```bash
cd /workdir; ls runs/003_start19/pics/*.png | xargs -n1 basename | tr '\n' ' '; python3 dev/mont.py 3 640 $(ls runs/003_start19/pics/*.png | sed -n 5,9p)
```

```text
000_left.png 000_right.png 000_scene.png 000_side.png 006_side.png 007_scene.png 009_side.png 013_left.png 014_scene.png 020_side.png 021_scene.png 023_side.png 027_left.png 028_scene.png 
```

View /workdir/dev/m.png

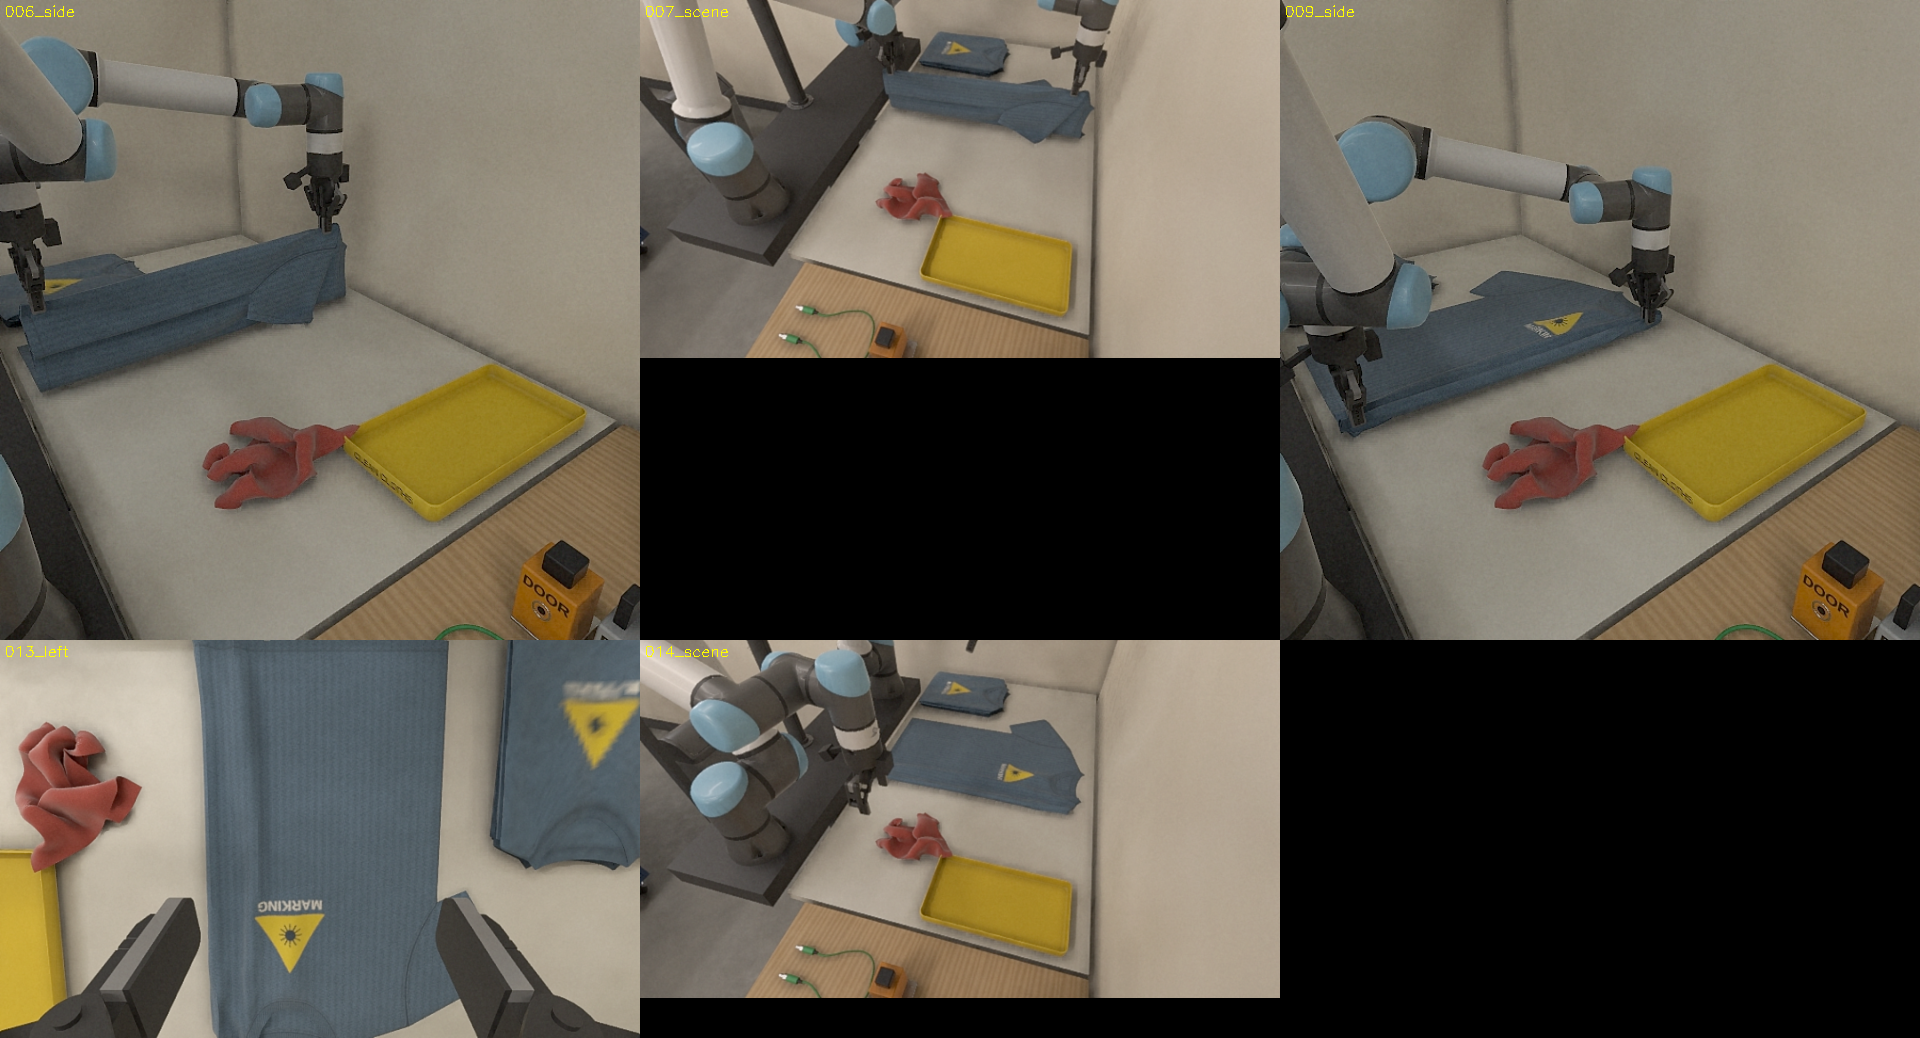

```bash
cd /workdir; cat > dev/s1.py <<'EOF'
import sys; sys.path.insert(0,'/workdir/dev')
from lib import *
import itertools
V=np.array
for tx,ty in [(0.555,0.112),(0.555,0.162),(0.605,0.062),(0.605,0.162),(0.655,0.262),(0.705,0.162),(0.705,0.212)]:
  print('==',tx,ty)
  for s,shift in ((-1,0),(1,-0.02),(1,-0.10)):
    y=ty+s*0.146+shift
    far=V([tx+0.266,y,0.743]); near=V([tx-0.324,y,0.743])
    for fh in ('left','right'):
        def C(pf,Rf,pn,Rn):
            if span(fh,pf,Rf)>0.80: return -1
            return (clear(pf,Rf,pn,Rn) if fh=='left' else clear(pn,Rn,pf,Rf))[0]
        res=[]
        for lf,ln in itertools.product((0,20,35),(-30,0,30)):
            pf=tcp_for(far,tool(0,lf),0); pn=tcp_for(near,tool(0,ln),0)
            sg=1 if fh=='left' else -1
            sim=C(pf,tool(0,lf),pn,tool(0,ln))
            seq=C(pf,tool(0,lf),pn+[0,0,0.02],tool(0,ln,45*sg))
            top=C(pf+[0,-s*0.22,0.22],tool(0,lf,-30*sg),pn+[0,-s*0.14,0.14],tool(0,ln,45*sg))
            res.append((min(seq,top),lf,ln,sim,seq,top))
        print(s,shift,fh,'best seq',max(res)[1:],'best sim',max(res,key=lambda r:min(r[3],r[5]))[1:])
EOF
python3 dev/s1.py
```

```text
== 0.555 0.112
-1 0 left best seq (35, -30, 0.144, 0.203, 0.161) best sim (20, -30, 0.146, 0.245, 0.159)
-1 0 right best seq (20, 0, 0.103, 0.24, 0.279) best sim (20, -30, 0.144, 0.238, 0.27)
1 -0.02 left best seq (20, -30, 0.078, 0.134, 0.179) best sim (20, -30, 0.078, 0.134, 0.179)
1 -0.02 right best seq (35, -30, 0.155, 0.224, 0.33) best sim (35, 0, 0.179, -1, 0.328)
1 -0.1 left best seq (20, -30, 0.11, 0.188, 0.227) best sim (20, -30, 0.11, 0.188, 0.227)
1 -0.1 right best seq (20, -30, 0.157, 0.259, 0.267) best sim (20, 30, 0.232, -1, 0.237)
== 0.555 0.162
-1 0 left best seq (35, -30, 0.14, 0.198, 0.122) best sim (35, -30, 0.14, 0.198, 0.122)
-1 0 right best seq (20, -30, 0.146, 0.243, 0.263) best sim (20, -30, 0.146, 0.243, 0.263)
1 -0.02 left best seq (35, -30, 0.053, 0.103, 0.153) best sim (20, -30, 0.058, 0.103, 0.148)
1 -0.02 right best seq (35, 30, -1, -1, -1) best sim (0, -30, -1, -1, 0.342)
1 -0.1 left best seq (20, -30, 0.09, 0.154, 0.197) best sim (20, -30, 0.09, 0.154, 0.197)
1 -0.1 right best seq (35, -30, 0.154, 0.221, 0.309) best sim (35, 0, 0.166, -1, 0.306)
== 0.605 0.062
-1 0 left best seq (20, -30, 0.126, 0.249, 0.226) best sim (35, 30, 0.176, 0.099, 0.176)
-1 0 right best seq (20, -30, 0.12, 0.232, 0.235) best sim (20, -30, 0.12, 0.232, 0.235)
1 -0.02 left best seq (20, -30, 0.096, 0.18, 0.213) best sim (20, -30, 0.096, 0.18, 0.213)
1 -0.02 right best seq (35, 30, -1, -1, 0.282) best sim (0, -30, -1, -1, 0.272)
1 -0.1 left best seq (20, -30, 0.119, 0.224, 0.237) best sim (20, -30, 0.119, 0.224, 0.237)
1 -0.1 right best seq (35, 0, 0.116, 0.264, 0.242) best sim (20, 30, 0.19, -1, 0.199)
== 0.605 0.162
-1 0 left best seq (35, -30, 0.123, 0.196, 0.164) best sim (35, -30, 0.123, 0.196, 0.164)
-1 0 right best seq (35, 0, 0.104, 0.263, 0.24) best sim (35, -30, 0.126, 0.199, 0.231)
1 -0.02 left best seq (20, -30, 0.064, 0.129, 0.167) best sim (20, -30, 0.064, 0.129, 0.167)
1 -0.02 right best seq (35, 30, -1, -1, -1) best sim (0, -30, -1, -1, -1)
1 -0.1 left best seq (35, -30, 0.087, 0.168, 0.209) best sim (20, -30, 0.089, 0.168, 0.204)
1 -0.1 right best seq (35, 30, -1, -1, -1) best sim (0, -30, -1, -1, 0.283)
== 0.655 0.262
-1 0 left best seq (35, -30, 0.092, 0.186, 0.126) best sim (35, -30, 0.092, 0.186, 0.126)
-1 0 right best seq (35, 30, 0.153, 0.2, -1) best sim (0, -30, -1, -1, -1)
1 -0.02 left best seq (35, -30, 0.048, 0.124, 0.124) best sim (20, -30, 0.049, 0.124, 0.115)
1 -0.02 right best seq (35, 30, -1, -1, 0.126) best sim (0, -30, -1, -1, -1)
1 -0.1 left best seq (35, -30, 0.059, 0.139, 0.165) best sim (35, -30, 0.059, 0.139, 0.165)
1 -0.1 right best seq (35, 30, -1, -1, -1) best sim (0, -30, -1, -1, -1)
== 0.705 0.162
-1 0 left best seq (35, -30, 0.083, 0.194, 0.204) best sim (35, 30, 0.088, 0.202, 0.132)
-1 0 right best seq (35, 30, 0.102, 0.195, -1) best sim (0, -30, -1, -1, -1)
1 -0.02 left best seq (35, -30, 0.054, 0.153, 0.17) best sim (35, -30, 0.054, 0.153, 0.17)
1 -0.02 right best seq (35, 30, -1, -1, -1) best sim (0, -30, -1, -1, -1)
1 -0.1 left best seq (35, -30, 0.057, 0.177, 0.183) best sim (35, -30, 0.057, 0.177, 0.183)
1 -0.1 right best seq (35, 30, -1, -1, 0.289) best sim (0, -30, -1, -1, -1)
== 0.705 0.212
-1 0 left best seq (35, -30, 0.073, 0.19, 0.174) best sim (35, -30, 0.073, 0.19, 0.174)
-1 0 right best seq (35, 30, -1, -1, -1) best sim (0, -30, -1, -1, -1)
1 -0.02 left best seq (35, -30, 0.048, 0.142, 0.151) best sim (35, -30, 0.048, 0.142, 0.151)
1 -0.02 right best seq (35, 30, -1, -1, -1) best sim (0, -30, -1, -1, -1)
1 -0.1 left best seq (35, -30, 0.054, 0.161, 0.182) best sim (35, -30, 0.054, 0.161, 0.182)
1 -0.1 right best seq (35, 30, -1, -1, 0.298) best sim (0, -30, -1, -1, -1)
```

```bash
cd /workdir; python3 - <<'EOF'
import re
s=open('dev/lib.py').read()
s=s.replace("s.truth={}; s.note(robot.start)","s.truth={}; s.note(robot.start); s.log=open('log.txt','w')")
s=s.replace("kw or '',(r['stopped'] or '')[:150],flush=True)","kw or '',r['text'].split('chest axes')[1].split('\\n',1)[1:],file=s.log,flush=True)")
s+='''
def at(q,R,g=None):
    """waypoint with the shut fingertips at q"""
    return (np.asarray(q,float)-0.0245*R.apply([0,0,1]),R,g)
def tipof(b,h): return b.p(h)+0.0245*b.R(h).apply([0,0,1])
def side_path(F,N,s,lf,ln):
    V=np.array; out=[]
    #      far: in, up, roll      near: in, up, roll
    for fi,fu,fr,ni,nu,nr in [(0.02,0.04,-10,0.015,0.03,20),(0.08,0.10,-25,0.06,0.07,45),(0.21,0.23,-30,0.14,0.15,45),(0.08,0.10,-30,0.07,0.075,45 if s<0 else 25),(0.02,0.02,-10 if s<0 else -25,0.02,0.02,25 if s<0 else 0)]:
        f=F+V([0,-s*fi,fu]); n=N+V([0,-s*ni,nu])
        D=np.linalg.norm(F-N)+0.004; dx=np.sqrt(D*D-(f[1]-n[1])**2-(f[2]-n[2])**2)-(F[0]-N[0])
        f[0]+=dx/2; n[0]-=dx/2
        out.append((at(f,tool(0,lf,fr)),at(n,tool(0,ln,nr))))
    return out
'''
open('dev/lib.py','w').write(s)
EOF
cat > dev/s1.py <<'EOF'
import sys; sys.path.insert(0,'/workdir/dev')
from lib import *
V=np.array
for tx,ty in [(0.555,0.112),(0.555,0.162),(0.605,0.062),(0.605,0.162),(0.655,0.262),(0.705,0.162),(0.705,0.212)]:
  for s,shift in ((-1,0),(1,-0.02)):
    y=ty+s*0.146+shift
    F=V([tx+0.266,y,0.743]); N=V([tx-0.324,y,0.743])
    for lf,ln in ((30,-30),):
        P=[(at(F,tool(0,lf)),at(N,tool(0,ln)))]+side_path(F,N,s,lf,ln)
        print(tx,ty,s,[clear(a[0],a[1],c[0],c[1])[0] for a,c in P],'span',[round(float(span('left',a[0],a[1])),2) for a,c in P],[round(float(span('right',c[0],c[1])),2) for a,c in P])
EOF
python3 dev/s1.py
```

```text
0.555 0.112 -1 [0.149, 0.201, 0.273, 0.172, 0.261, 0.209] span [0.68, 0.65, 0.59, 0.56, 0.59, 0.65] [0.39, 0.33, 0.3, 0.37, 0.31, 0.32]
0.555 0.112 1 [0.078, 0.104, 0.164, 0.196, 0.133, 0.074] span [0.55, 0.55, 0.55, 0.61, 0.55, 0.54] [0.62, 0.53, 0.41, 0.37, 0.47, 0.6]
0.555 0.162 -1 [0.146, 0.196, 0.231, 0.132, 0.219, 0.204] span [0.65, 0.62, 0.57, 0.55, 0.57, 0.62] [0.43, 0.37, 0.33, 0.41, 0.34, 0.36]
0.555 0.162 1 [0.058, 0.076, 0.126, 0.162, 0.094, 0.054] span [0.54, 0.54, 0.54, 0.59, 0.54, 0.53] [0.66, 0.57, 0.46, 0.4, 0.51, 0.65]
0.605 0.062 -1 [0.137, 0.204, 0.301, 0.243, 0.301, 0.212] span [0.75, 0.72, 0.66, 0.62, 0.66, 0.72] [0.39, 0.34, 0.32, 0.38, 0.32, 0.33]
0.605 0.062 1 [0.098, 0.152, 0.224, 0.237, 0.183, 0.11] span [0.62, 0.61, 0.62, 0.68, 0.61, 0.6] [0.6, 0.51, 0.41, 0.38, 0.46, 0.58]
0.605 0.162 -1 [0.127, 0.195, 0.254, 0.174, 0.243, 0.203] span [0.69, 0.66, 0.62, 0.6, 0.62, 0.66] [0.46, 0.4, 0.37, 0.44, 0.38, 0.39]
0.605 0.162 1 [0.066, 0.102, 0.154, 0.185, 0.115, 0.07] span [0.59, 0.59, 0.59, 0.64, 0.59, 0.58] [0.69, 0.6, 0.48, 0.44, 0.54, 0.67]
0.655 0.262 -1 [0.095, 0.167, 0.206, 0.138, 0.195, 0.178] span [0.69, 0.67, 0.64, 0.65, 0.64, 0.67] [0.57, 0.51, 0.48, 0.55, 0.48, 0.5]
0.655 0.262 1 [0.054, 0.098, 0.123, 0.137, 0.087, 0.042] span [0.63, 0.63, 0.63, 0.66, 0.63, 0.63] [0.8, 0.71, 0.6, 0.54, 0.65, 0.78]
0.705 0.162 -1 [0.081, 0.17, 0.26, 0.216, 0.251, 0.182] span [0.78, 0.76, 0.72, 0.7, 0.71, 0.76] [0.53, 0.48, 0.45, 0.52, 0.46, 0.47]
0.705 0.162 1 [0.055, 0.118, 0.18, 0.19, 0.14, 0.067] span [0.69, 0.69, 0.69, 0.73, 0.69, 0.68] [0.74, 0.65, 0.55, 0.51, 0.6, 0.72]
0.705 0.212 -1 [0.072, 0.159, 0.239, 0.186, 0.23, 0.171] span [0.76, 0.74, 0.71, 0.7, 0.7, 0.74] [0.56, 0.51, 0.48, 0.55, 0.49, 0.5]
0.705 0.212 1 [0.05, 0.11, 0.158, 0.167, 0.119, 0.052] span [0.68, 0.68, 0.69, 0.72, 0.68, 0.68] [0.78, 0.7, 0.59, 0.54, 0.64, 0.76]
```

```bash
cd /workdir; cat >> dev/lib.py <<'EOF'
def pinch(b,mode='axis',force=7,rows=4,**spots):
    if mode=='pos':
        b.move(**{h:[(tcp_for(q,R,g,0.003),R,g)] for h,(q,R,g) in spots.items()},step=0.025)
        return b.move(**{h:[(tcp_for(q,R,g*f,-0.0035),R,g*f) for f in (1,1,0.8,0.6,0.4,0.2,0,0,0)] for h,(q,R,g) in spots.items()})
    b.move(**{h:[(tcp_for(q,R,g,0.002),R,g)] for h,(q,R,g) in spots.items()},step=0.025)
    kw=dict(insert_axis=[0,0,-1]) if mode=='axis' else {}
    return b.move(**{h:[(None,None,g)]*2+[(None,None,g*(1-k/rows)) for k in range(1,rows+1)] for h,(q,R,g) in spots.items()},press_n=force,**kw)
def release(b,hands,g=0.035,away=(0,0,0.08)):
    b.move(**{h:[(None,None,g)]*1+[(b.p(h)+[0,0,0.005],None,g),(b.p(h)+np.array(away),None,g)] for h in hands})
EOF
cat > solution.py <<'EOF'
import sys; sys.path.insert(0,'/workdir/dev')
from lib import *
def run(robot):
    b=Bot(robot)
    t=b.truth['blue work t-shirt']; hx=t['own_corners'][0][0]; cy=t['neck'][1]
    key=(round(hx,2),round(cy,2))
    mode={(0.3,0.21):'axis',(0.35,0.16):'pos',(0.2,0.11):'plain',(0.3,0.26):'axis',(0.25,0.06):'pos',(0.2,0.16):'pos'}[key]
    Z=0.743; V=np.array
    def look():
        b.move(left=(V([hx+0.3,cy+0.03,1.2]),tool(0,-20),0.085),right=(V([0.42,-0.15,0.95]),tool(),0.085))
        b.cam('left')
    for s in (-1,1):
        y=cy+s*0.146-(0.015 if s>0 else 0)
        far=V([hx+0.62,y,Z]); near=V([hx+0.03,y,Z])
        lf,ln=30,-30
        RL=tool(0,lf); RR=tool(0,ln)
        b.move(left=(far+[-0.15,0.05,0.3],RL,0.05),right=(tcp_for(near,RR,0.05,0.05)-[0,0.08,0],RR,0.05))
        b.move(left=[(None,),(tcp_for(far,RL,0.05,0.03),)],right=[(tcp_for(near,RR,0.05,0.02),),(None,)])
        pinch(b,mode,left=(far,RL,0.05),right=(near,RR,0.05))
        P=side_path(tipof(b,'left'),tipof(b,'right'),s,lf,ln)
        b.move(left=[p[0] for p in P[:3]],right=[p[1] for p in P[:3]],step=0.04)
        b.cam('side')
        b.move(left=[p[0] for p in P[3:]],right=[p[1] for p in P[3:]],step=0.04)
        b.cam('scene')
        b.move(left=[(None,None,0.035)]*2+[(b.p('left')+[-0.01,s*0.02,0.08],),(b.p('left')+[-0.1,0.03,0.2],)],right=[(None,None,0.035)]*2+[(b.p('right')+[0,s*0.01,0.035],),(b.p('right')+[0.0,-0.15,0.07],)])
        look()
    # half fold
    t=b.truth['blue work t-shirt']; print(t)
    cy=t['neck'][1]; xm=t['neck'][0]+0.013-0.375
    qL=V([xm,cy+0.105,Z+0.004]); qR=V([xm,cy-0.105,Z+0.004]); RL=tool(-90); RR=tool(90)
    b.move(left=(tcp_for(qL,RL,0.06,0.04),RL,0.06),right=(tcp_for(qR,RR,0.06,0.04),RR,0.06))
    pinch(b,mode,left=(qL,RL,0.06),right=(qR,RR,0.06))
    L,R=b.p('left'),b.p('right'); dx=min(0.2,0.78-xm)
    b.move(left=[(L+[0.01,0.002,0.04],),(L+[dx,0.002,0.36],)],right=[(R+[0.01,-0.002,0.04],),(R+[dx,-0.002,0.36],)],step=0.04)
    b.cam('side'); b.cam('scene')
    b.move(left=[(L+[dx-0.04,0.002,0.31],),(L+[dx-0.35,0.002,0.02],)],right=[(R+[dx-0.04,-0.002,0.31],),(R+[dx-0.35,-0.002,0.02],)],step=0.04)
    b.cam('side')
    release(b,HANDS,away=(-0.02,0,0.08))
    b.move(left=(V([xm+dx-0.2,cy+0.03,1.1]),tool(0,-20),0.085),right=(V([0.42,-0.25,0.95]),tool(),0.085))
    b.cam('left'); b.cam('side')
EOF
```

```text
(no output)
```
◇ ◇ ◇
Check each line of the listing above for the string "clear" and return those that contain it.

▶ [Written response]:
            return (clear(pf,Rf,pn,Rn) if fh=='left' else clear(pn,Rn,pf,Rf))[0]
        print(tx,ty,s,[clear(a[0],a[1],c[0],c[1])[0] for a,c in P],'span',[round(float(span('left',a[0],a[1])),2) for a,c in P],[round(float(span('right',c[0],c[1])),2) for a,c in P])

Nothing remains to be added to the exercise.